Transaction layer priorities: high-intent keyword targeting, clear product/service taxonomy, rich result structured data, strong backlink profile, E-E-A-T credentials, fast technical performance.

Discovery layer priorities: deep reference articles, natural-language FAQ format, attributable data with sources, machine-readable endpoints, entity clarity signals, FAQPage + Article schema.

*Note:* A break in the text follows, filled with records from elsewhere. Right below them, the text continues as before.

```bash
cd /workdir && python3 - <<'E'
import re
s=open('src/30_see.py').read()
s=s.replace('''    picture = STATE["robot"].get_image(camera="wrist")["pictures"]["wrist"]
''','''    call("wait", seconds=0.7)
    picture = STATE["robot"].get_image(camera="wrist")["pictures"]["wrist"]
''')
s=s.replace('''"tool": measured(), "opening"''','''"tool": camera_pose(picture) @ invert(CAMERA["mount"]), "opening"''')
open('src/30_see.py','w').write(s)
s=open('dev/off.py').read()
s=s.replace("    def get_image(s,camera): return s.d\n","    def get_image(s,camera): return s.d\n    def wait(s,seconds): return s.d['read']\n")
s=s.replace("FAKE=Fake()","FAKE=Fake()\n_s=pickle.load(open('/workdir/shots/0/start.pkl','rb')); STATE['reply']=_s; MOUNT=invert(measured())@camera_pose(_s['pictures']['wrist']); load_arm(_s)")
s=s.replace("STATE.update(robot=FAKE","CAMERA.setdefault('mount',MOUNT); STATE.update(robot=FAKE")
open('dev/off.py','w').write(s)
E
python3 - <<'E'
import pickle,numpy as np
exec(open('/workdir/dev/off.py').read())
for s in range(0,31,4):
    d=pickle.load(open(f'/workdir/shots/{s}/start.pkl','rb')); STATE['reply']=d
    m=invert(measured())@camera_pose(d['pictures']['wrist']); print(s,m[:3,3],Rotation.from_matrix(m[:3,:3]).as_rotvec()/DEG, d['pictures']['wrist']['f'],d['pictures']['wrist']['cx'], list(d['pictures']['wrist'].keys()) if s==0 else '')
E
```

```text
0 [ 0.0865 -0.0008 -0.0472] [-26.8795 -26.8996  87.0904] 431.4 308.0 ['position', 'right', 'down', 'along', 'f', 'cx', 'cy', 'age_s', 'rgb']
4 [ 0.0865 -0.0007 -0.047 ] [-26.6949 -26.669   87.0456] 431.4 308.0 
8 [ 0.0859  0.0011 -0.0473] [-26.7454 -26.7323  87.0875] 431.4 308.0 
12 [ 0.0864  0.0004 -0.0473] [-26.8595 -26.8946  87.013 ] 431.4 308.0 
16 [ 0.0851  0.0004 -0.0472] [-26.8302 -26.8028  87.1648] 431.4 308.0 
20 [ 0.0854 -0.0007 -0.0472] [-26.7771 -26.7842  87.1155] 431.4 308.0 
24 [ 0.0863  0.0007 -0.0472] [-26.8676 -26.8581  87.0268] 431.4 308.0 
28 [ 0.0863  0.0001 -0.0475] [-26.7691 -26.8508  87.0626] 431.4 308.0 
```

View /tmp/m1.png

Why the Split Is an Opportunity, Not a Problem

The instinctive reaction to 'search is splitting across channels' is defensive — another platform to manage, another algorithm to learn, another content format to produce. The more useful framing: the discovery phase has always been the most valuable phase to occupy, and it's now accessible to content publishers who weren't previously able to compete there.

A supplement or longevity site — to use the Real SEO™ Experiment No. 001 test case — historically had to fight its way into Google's organic results against massive retailers, affiliate aggregators, and legacy health publishers with decades of backlink equity. Winning the 'buy magnesium glycinate' query against that field is genuinely hard.

Winning the AI discovery layer for 'what form of magnesium actually helps sleep and why' is a different problem with a different set of inputs. Deep, structured, accurately sourced, machine-readable specialist content on a focused domain can compete there — not in spite of being a newer, smaller property, but because the factors AI systems weight most heavily align with what a genuine specialist builds naturally.

As Rita Steinberg, VP Media at FUSE Create, put it: 'The fight isn't for position one anymore. It's for contextual inclusion inside the model's response.'

What Real SEO™ Builds For

Real SEO™ as a framework doesn't treat Google and AI as competing priorities. It recognizes that the underlying content requirements — depth, accuracy, structure, attributable sourcing — serve both surfaces from the same foundation. A deep reference article that earns AI citations is the same article that accumulates topical authority signals in Google's index. They require the same editorial investment.

What changes is the additional technical layer: machine-readable endpoints, schema tuned for LLM ingestion, and content formatting that answers questions precisely enough for an AI to cite confidently. This is the layer most publishers haven't built — which is precisely why the discovery-phase opportunity remains open.

Experiment No. 001 is designed to test whether a property built to this standard, from scratch and without legacy domain authority, can earn AI citations within 90 days. The transaction channel question — how it ranks in Google — is secondary. The discovery question is the experiment.